昔女の子だった人
夕方、スーパーの帰り道信号を待っていると、目の前に立っていたおばあさんが突然へたりこんだ。
少し放置しようか迷ったが、「大丈夫ですか?」と話しかけた。彼女はぼんやり「めまいがしたの」と答えた。顔を近づけなくても酒臭かった。痩せていて、ラフな格好をしている。

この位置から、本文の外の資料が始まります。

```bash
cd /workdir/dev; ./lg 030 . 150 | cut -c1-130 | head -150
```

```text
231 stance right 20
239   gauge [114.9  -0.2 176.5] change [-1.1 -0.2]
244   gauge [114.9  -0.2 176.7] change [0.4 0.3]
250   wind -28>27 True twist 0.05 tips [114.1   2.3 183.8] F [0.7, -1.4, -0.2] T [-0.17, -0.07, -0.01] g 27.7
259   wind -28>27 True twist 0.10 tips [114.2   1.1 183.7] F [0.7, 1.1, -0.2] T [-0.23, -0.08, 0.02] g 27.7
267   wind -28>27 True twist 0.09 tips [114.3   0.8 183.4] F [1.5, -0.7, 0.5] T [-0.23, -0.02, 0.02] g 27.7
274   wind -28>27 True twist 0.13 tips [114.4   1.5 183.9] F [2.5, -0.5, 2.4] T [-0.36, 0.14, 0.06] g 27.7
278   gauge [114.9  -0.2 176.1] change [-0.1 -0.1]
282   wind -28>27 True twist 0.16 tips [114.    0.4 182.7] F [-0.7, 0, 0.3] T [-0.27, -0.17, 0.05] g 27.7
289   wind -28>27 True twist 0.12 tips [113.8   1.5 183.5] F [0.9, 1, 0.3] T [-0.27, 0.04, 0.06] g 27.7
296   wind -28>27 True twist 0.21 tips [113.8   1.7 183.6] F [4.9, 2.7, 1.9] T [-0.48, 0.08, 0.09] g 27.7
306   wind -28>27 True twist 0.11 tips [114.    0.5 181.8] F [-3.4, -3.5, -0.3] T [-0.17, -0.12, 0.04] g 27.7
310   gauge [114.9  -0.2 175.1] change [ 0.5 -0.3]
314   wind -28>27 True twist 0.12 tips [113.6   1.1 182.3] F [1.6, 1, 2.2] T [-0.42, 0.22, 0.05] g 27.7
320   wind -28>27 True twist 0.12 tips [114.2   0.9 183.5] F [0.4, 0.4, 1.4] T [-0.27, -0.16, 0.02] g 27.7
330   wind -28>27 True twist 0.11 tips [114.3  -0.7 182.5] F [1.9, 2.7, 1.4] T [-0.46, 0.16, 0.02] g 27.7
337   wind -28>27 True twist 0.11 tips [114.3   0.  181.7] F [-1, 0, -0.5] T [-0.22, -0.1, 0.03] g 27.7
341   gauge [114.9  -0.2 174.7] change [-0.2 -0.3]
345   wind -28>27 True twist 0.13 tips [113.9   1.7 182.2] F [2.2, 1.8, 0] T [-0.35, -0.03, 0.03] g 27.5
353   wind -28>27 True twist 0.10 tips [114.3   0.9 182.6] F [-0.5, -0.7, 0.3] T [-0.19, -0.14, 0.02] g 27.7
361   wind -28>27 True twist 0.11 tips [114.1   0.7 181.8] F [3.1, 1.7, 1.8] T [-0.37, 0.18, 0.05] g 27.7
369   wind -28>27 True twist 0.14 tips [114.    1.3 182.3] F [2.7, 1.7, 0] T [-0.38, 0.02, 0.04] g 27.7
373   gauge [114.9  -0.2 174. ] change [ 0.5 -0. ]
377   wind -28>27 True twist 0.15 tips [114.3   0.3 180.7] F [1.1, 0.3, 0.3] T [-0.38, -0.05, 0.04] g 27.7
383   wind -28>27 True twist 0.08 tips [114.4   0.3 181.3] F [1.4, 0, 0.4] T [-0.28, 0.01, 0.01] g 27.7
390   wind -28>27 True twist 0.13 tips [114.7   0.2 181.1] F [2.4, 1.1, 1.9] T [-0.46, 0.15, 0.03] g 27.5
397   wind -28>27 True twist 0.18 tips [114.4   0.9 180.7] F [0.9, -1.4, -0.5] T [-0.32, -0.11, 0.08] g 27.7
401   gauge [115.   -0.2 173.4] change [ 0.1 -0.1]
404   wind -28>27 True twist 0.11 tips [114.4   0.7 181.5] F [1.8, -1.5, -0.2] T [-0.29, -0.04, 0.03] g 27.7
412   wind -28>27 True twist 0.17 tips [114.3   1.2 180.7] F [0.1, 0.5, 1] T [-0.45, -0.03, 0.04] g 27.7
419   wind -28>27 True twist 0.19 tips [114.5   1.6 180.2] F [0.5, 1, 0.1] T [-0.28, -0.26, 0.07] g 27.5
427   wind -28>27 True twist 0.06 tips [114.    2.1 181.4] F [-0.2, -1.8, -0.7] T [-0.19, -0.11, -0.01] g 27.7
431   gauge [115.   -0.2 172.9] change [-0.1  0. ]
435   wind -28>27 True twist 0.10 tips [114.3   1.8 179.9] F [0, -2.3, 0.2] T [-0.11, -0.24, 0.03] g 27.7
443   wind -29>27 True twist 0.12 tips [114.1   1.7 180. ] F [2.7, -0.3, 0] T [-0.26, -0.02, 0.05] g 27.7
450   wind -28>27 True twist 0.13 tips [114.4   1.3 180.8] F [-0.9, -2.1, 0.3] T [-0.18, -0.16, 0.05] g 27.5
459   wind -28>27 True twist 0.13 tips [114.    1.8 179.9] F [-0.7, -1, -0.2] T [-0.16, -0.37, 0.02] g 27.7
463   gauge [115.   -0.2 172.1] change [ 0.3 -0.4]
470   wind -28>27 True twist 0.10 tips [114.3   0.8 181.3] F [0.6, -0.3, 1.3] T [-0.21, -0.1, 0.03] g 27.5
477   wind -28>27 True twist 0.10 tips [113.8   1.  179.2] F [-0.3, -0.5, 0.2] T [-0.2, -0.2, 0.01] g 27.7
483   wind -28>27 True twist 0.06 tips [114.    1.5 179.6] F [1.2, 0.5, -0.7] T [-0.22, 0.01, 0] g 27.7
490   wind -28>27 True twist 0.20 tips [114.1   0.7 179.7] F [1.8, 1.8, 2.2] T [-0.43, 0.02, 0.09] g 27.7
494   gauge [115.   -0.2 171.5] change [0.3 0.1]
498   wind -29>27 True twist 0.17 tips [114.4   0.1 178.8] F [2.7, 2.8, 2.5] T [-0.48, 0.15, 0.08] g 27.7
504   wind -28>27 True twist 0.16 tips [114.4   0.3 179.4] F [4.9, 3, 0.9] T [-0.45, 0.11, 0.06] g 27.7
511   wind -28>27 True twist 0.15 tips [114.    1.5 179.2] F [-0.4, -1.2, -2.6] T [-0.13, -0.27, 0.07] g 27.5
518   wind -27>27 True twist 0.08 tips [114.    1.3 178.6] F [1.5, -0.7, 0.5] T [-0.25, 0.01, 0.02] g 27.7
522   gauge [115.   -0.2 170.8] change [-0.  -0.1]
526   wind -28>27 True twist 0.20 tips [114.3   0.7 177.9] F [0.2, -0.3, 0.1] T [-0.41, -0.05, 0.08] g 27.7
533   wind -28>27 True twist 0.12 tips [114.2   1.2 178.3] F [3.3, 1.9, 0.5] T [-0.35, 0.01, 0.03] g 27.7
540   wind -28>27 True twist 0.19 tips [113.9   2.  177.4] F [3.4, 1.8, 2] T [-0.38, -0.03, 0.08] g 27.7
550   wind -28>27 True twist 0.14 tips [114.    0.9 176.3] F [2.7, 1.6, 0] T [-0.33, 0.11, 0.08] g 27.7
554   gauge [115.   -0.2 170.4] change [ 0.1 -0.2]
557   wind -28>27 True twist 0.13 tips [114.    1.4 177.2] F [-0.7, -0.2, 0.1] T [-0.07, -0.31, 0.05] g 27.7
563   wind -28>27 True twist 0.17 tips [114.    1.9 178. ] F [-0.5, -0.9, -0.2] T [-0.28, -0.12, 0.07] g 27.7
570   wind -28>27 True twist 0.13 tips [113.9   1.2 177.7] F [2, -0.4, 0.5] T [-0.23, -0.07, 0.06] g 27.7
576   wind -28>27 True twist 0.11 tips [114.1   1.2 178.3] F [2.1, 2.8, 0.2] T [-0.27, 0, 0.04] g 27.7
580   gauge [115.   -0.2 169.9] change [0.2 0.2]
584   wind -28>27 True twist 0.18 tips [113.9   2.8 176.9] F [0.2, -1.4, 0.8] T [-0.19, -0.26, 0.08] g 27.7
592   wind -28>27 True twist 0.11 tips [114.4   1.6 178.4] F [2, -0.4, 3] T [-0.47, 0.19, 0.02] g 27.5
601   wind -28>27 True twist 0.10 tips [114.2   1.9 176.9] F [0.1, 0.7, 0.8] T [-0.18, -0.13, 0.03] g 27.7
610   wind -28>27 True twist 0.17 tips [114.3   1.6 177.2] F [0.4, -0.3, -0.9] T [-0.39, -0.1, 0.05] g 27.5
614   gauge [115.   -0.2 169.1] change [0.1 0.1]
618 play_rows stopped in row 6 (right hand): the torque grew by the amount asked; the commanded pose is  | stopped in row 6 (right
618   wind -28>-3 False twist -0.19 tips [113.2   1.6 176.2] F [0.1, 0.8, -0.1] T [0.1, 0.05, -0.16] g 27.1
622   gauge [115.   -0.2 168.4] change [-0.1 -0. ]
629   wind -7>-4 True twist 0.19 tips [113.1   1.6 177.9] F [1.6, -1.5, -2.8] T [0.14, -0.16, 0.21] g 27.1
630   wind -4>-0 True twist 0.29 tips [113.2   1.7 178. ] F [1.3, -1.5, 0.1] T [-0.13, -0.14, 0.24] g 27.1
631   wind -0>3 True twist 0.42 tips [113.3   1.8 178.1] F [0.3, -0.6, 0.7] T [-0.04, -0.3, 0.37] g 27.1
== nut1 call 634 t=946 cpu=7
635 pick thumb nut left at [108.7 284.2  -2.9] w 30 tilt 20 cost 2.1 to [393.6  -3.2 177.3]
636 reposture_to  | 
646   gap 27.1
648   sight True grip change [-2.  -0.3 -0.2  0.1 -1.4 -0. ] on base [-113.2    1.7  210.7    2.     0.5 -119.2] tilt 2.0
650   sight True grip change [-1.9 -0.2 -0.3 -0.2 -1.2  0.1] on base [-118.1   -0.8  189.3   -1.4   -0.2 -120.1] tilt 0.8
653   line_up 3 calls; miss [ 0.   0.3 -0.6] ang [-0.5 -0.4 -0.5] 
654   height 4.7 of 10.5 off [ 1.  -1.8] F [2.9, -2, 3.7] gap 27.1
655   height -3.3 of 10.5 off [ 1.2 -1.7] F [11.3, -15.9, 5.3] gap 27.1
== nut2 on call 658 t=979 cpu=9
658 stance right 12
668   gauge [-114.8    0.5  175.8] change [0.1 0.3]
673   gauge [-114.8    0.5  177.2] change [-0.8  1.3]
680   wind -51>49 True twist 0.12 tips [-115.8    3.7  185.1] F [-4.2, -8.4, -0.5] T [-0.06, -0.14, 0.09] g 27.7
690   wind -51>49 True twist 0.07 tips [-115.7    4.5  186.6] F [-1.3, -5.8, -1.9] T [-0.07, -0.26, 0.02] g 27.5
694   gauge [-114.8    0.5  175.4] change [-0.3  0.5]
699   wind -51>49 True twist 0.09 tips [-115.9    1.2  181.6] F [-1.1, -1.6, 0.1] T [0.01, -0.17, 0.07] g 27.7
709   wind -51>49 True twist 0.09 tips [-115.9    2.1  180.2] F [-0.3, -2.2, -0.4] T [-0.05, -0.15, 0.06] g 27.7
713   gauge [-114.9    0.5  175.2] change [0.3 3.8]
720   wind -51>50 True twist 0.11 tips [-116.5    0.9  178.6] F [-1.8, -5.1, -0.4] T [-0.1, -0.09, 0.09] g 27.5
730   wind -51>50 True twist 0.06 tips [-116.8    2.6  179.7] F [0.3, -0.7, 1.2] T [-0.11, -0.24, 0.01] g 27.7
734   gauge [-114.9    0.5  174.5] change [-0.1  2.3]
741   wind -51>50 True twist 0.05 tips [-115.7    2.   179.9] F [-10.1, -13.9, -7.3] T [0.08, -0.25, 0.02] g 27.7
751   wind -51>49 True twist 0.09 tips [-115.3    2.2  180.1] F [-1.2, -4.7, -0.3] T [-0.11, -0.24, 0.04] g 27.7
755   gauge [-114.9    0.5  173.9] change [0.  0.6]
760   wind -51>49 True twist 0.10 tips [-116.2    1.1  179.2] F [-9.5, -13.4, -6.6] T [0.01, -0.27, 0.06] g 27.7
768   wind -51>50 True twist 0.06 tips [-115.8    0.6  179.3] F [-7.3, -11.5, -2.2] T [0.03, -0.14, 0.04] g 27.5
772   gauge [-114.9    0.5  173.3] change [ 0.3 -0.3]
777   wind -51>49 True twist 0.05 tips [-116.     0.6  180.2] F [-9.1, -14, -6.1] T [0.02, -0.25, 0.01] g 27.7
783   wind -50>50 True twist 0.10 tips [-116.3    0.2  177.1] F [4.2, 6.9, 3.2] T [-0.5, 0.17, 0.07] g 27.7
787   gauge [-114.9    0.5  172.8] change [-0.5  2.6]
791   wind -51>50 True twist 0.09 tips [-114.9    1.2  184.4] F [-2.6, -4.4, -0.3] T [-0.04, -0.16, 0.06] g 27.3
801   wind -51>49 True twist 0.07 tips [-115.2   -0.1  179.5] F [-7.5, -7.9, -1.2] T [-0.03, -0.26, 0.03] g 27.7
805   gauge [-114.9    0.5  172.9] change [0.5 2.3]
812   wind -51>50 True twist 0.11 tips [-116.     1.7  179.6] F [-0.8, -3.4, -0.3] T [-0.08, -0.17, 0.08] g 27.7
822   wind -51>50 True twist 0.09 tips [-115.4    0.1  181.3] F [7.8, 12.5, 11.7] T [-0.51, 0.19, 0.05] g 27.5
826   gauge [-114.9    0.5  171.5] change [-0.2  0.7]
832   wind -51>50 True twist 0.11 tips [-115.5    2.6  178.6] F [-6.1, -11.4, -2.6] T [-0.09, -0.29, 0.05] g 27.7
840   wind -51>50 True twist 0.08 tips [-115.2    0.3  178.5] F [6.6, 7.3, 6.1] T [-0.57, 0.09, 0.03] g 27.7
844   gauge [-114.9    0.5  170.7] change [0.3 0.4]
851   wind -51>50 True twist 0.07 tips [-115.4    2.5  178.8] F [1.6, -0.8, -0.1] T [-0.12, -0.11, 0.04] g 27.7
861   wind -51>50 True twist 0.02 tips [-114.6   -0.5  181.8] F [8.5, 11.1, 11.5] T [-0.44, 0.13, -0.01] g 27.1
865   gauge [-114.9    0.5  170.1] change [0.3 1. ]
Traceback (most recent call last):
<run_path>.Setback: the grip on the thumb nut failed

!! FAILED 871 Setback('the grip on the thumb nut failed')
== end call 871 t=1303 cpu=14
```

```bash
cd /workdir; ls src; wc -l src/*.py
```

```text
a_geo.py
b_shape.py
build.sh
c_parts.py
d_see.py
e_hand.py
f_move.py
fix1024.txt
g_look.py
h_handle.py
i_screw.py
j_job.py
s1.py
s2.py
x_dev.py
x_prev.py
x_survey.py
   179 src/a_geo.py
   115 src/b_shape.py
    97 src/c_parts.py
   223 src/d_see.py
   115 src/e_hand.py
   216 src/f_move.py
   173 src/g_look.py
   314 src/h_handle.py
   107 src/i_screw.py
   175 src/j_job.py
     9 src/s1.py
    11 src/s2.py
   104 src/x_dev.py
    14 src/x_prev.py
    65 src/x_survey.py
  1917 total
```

目にはマスカラがされていて、年恰好とどこかギャップを感じた。
「救急車呼ぶ?」と聞くと、いいという。
「タクシー呼ぶ?」と聞くと、「家まで1分だからいい」とそれも断られた。
また倒れそうなので、腕を組んで酒臭い女の人と歩くことになった。
「今日はずっと飲んでたの」という。
「そうなんだ、どこにいたの?(どこで飲んでいたか答えると思った)」と聞くと、「パチンコ」と彼女は答えた。
道中なんどか「忙しくない?」と聞かれた。「平気だよ」と答えた。
本当に1分で家に着いた。
二階建てのアパートの一階だった。
渡された鍵でドアを開けて、玄関まで入る。
生活感のある部屋で物は多いけど、掃除がされているのがわかったし、自炊もしているようだった。
「じゃあ気をつけてね、おやすみなさい」と言って部屋を出ようとすると、「ビール一本でも飲んで行ったら?」と言われた。
ビールは私の大好物だ。ビールはいつでも飲みたい。部屋の奥にちゃぶ台が見えて、ビールを飲みながらこの人の話を聞く自分を一瞬想像した。(勝手にアサヒスーパードライの350だろうなと思った)
それからまた彼女は、「忙しいの?」と聞いた。
「今日は帰るよ、アイス買っちゃってるから」と嘘をついて、「おやすみなさい」と言ってドアをしめた。
家に帰ると、玄関でドアを押さえていた腕を2箇所蚊に刺されていた。